The major reform movements that have inhabited the discipline of law and emerged in law schools during the last decades are the subject of chapter 4. Kissam asserts that these ideas and practices have helped disguise the discipline and its conservative values by presenting law schools and the law as progressive and always capable of improving, when at the same time they promise change and even subversion of the discipline. Therefore the chapter asks how these movements are changing the discipline and how these reforms themselves have been affected by and incorporated within the discipline. The reforms considered are classified for analysis as either professional (legal writing programs; clinical education; professional ethics) or academic and political (law and economics; law and society movement; law and literature; critical legal studies; feminist jurisprudence; critical race theory).

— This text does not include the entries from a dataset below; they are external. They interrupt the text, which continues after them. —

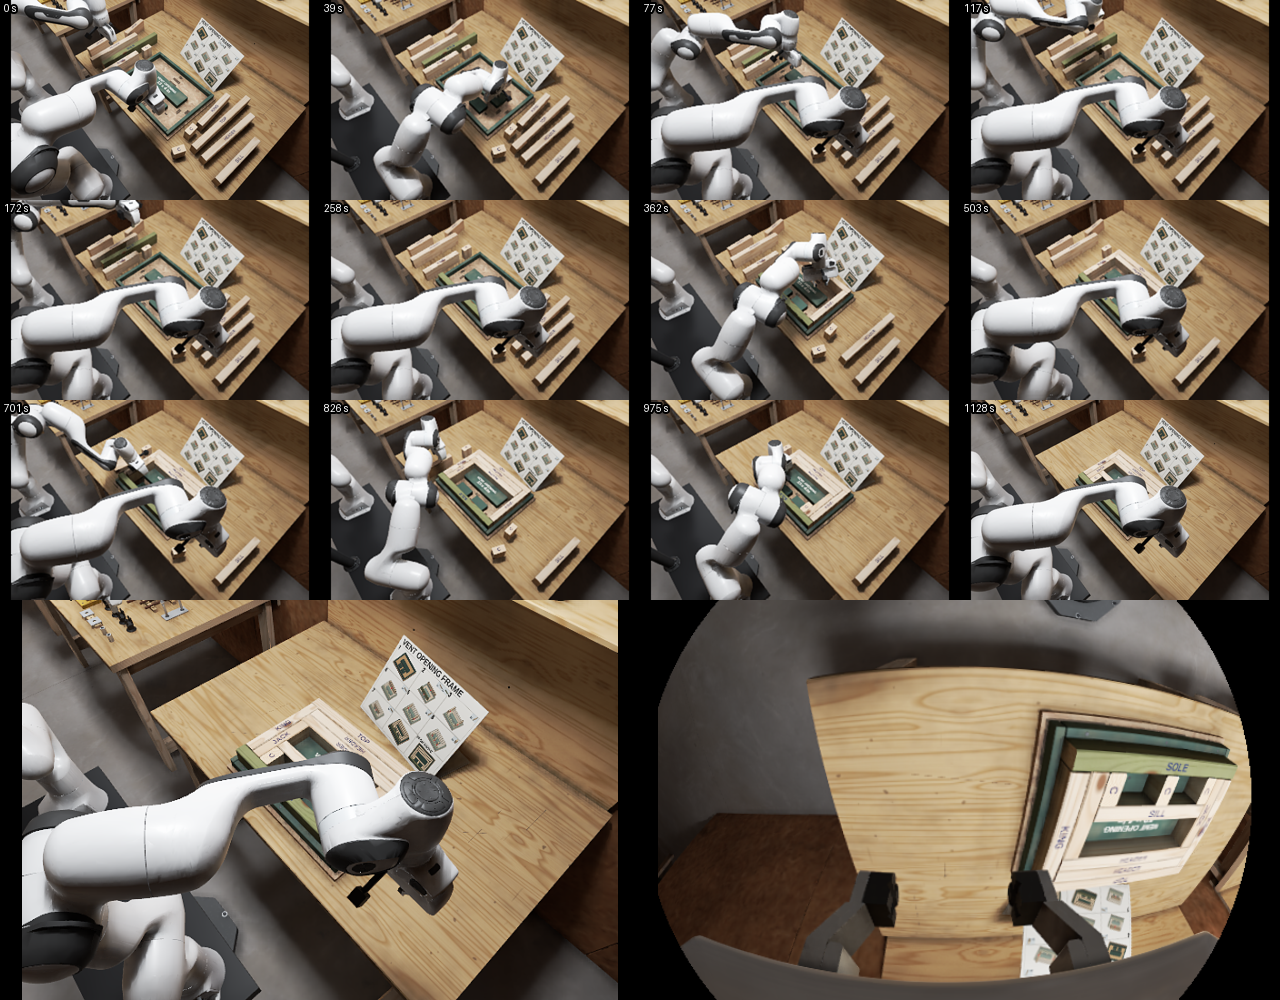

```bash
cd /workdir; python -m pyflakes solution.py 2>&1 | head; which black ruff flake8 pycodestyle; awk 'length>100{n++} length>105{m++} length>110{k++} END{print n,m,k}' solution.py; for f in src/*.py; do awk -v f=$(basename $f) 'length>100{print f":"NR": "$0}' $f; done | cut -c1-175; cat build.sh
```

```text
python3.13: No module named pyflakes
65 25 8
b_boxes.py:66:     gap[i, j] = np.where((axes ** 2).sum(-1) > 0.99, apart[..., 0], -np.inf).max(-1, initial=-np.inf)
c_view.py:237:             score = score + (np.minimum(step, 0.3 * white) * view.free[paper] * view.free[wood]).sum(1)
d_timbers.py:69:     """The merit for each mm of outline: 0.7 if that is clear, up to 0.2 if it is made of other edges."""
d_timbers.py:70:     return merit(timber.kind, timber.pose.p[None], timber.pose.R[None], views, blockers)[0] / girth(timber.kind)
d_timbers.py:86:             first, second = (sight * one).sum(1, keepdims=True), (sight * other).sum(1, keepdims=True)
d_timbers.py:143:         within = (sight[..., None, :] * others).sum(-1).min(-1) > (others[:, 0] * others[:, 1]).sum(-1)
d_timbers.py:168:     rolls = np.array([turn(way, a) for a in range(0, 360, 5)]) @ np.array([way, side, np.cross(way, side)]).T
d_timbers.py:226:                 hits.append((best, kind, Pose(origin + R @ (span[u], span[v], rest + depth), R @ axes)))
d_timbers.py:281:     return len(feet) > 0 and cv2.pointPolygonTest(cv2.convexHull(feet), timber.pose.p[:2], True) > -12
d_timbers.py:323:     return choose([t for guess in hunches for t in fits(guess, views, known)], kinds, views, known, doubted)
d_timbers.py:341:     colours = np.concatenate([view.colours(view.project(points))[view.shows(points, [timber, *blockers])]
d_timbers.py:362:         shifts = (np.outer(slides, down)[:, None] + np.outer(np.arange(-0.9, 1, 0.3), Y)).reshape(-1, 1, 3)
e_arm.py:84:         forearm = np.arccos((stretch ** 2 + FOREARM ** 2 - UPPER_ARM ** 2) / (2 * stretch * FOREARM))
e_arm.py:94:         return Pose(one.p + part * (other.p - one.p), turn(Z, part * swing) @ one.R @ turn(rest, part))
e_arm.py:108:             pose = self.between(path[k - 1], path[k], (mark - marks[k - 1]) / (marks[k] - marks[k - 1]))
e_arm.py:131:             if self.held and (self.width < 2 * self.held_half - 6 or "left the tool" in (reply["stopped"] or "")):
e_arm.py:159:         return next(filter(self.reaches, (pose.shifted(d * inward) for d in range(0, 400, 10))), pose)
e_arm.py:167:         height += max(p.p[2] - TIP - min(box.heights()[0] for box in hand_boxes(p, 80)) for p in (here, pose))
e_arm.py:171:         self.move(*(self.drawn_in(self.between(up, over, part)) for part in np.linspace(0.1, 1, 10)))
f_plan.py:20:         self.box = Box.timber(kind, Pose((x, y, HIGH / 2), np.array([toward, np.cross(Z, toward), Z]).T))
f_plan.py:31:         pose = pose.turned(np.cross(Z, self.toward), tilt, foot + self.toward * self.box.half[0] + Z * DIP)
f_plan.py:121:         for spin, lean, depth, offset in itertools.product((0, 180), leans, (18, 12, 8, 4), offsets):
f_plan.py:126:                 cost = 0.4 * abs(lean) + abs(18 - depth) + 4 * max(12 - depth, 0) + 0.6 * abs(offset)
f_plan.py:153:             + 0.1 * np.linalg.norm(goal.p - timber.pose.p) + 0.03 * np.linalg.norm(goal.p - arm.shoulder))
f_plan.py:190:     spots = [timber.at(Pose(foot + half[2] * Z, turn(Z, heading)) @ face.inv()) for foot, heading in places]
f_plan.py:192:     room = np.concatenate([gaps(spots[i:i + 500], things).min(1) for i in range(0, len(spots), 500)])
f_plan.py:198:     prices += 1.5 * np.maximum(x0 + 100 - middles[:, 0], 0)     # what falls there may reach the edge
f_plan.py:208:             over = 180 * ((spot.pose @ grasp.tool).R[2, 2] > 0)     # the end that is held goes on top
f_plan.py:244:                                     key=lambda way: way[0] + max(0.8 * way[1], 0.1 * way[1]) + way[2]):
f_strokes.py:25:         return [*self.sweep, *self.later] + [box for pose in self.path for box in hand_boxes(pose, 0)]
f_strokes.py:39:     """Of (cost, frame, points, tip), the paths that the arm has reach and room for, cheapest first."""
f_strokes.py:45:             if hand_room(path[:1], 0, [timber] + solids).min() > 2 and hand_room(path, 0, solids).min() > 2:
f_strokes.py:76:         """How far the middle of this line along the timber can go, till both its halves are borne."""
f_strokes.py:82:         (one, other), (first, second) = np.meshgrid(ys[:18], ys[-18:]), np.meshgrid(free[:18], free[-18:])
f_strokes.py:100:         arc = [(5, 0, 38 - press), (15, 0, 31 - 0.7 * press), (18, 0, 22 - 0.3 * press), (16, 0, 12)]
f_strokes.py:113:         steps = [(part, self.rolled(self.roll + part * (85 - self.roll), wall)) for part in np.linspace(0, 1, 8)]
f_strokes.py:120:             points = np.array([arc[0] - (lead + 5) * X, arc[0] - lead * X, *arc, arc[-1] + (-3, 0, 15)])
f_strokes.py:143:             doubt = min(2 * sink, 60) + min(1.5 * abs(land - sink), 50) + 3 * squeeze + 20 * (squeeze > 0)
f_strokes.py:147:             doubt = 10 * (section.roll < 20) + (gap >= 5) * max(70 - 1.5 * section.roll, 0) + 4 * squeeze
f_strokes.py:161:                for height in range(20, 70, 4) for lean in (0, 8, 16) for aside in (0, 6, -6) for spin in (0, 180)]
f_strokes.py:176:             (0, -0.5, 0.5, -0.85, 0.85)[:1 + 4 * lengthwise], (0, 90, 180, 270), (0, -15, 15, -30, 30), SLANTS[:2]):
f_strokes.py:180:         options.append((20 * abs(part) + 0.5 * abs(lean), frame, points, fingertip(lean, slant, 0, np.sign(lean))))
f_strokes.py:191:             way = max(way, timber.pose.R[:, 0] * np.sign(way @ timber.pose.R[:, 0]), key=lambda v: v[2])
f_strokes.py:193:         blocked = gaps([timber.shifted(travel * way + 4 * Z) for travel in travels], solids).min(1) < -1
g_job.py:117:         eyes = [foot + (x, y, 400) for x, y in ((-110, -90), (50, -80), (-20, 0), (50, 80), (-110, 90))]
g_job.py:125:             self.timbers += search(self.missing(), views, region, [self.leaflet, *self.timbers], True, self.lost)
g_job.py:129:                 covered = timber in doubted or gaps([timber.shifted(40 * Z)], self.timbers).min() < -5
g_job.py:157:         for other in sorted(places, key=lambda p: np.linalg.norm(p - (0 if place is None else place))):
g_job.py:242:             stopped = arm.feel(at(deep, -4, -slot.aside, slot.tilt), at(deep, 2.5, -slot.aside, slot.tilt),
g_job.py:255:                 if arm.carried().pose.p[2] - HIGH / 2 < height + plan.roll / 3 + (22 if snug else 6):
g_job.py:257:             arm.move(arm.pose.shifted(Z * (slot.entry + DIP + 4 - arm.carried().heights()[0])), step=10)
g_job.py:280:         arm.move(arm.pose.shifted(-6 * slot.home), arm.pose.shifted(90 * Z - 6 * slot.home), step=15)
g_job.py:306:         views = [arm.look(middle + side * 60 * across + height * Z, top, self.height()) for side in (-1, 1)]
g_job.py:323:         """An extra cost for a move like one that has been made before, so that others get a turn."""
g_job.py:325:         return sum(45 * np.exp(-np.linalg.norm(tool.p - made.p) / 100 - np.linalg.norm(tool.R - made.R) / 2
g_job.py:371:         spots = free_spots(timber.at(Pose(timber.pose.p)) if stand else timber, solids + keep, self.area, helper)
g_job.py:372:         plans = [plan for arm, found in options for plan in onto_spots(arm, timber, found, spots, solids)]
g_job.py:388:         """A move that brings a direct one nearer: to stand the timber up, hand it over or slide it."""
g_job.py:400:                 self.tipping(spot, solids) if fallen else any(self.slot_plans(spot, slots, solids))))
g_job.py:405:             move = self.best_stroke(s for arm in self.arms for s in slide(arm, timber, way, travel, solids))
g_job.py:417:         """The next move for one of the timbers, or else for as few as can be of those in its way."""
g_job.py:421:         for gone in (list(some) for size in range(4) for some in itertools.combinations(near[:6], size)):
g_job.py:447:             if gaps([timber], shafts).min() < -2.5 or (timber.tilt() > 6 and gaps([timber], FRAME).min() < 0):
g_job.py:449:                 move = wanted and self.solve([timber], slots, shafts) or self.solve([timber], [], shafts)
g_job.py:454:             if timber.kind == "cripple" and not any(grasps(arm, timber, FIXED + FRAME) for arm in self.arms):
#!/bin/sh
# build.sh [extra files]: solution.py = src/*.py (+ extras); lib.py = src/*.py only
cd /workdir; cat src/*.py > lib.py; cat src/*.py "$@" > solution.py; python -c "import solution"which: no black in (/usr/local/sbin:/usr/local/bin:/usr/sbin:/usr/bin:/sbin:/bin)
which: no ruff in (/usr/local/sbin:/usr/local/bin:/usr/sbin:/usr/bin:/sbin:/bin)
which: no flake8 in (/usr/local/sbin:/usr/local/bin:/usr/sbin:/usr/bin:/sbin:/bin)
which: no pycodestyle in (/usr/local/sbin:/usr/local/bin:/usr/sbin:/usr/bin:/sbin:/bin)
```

Chapter 5 considers the organisational environment of the discipline, particularly the connections between law schools and such external institutions as the American legal profession, corporate law firms, the judicial system, research universities, the State and American culture, and how these connections explain aspects of the discipline. It defines and analyses the external constraints on the discipline which are seen as general in nature, enabling the discipline to operate in large measure without specific determination or control by insiders or outsiders. The conclusion drawn is that law schools often do not serve their constituencies with optimum efficiency and are able to operate with partial but significant autonomy in order to serve their own interests and those of law school inhabitants.

Finally, in chapter 6, Kissam explores the relationships between the discipline and different conceptions of ethics. The objective is to assess how the discipline constructs or influences the ethical frameworks of law students, lawyers and law professors, to evaluate the discipline and its effects, to try to understand the ethical choices that persons are likely to make about the discipline, and to suggest some changes that could make legal education more effective and democratic. Not surprisingly, he discovers that the discipline of law generates and rewards particular conceptions of the self and ethics that help keep the discipline in place. These tacit conceptions support the generally conservative approach of lawyers to questions of legal ethics, legal theory and legal change, in particular by redefining ethical questions about law and legal education as mere technical questions and thus disguising the ethics of the discipline. They also enshrine the notion of the overriding purpose for legal education being the acquisition of doctrinal knowledge and the skill of doctrinal analysis, with the basic methods of accomplishing this purpose being the core curriculum, the case method, the final examination/grading/class ranking system, and the traditional institutions of legal scholarship.

Kissam’s dissertation on the tendencies and predispositions of the discipline of law and how they manifest themselves in the hands of American law schools, lawyers and legal education is a scholarly and thought-provoking work. It makes assertions and draws conclusions about the self-perpetuating and self-serving practices of law schools which many legal academics and administrators will find unpalatable and indeed somewhat sinister, with its implications of entrenched conspiracies at work. Nonetheless, it does draw welcome attention to the need to keep under constant review the habitual practices and their consequences, both intended and unintended, of institutions like law schools if they are to serve the needs of all their constituencies.